While in Washington, Kennedy also went to interview a National Catholic Welfare Conference public relations deputy by the name of Patrick J. Ward, whom she understood to be the official spokesman of the organization. Kennedy subsequently transcribed the interview, had Ward sign off on its contents, and then quoted him in an American Birth Control League circular saying that the NCWC was organizing a special committee to fight birth control openly and to legislate for Catholics and non-Catholics alike, according to the dictates of the church. When Kennedy made the contents of the interview public, however, Father John Burke, general secretary of the NCWC, first angrily denied that Ward had any authority to speak at all for the organization and then subsequently challenged the authenticity of Kennedy's account. Predictably annoyed, Margaret published a scathing attack in
The New Republic
.

She also intensified her public excoriation of the Catholic Church. In a particularly extreme example from 1928, the
Birth Control Review
carried an article by the journalist Floyd Dell called “The Anti-Birth Control Neurosis.” A popularizer of Freudian theory, Dell boldly charged that Catholic clerics who opposed birth control were really just counteracting their own impotency anxiety. This kind of material was certainly not calculated to win support from Catholics—or from any politicians for that matter.

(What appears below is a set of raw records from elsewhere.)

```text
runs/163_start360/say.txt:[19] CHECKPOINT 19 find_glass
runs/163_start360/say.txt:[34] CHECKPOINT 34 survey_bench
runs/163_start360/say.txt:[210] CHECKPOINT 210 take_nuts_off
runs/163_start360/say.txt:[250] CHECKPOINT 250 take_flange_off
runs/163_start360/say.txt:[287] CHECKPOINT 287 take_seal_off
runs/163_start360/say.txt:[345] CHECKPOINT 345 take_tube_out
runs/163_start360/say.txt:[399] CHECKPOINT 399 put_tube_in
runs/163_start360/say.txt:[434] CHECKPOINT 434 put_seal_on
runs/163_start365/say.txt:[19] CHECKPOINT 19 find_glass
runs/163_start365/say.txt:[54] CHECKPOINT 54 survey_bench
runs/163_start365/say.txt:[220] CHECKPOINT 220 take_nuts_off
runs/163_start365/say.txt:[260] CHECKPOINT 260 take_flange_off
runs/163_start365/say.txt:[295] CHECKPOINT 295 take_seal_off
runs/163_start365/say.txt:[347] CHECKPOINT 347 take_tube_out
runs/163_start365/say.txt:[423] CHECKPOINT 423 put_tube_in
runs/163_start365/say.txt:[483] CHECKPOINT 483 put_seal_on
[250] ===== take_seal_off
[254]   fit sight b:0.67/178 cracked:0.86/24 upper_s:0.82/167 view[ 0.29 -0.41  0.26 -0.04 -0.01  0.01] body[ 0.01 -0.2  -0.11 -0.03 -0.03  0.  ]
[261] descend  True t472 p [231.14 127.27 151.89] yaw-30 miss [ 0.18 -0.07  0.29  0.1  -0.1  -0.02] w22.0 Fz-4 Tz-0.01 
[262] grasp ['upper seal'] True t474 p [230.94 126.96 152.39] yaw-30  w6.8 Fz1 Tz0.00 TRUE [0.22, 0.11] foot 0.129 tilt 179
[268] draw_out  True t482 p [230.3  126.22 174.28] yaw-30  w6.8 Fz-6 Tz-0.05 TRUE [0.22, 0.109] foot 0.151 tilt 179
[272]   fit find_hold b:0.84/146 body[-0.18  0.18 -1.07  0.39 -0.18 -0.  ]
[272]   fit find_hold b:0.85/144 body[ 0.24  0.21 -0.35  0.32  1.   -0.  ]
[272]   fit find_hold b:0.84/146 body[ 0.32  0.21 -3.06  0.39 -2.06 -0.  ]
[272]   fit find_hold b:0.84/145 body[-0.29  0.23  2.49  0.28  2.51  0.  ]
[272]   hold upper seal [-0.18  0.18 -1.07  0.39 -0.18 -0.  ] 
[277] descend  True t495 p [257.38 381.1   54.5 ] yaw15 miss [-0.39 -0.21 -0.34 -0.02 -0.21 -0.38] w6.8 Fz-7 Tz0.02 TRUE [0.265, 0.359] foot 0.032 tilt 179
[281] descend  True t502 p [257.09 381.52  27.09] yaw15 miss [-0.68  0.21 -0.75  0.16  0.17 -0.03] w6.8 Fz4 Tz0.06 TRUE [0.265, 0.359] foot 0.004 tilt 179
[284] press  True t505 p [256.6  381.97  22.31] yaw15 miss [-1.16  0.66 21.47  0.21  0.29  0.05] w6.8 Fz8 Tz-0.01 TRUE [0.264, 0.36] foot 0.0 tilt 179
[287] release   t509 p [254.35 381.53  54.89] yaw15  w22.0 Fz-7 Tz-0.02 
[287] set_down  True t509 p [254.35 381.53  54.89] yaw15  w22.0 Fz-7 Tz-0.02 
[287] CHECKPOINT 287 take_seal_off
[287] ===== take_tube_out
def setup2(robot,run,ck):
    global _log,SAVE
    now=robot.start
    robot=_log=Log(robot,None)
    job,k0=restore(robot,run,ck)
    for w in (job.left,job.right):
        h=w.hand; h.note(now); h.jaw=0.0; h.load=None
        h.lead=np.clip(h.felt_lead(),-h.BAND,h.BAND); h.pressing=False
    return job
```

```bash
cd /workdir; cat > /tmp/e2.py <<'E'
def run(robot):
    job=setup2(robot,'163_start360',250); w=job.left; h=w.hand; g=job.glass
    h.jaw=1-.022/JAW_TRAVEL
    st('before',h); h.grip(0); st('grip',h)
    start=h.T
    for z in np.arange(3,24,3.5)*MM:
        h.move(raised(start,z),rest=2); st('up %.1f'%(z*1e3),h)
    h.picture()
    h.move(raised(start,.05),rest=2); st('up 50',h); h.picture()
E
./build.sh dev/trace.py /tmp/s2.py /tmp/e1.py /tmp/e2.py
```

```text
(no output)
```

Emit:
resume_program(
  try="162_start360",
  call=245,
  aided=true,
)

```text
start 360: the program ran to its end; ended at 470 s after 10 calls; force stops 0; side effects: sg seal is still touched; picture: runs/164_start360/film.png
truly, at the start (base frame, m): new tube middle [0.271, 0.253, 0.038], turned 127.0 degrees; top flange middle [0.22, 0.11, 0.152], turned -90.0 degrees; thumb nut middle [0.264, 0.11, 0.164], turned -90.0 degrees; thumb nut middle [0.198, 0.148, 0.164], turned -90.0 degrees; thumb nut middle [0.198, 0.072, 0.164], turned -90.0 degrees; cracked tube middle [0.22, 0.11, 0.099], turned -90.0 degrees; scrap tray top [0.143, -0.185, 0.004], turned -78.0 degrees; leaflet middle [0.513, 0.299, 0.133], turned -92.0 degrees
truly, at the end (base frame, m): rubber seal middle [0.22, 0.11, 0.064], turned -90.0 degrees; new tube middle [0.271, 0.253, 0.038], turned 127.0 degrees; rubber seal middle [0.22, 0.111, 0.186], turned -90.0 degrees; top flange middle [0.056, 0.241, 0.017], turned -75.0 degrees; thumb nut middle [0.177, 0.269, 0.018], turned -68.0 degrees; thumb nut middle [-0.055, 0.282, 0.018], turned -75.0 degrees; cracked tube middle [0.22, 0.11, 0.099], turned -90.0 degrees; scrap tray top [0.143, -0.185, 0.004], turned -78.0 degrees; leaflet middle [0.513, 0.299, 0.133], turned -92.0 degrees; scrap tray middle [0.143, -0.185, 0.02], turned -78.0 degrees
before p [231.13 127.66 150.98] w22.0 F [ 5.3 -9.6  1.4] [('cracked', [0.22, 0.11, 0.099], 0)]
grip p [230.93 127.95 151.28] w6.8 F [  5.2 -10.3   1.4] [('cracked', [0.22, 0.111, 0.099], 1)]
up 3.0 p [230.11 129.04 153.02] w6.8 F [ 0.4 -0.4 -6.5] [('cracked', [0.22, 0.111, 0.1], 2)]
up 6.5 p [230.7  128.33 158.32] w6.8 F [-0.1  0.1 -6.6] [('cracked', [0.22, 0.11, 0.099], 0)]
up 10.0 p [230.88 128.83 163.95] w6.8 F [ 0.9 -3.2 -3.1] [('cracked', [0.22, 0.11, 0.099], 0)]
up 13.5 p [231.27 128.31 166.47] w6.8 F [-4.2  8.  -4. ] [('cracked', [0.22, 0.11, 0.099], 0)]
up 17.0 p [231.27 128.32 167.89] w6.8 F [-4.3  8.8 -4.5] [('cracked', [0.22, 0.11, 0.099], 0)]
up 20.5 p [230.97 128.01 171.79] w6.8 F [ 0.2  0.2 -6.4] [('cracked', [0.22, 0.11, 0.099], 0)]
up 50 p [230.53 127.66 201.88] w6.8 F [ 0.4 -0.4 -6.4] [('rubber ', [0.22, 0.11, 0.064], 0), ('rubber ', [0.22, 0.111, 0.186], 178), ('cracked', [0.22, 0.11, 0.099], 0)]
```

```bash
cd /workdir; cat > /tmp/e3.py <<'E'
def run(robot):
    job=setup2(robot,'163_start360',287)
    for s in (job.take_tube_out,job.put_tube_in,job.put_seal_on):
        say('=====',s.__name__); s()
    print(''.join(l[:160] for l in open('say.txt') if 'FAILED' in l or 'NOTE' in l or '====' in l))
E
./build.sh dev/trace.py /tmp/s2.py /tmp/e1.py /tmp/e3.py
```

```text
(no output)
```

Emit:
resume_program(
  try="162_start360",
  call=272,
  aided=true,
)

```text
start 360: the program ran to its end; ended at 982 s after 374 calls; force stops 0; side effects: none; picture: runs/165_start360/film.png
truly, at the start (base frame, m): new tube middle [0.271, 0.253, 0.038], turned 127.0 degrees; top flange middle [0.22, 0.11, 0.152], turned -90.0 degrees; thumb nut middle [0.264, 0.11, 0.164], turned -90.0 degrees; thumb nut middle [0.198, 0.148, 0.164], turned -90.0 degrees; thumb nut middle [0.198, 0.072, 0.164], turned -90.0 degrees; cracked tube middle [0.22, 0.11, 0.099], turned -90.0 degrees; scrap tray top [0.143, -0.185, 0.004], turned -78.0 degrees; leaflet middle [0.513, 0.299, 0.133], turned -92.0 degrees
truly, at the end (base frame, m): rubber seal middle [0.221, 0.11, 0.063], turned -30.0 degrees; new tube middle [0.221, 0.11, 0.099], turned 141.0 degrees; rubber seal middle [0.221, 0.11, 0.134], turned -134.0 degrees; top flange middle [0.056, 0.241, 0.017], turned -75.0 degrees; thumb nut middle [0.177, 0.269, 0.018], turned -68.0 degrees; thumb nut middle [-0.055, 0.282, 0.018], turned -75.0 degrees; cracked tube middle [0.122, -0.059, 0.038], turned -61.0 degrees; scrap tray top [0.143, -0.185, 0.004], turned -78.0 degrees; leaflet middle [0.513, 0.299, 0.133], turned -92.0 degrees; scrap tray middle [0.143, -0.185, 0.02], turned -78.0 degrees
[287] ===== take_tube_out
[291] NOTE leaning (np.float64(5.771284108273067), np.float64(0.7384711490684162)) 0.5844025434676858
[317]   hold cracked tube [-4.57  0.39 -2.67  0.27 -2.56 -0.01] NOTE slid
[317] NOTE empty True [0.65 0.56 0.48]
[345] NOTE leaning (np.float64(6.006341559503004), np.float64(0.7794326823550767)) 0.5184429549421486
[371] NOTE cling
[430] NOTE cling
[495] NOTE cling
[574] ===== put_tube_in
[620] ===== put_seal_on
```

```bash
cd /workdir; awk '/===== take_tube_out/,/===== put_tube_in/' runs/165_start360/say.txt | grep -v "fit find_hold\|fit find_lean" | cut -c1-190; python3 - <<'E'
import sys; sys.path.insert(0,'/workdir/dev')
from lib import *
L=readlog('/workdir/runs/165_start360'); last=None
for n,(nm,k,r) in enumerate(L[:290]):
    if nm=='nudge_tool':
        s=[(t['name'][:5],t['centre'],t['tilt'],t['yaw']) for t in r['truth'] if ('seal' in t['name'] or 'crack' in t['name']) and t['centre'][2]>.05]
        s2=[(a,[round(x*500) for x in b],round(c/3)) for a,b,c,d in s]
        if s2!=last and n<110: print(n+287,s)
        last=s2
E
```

Having all but given up on partisan politics for the moment, Margaret attacked the Democrats for nominating New York's Catholic Governor, Al Smith, as their candidate for President and voted for Herbert Hoover, just to be safe. Nevertheless, she continued to file legislation in Albany to repeal the state's birth control laws, as she had been doing each year since 1923, only to have it repeatedly stalled in committee. By 1929, an opposition led by Catholic interests had rallied in force, and public lobbies for and against birth control met head to head in the Capitol chambers.
11

 

The frustrations of continued setbacks and political defeats weighed heavily upon her, and Margaret blamed them for the periodic bouts of depression that began to plague her again in middecade. This recurrent malaise may also have been occasioned by the loss of her revered older sister, Mary, who died in 1926 from the complications of a ruptured appendix. Always the compliant domestic servant, Mary simply refused to tell anyone she wasn't feeling well before it was too late. In this respect and all others, the two sisters could not have been more different, or followed more divergent paths. They saw each other infrequently, if at all. Yet when Mary was operated on in 1925 in Buffalo, where for almost thirty years she had worked for the same family, Margaret at long last went up to visit. She returned soon thereafter for the funeral and noted in her journal that Mary had been “the stable sympathetic member of a large family. Her passing loosens up the foundations.” With a small bequest from Mary, she built a rose arbor in her memory.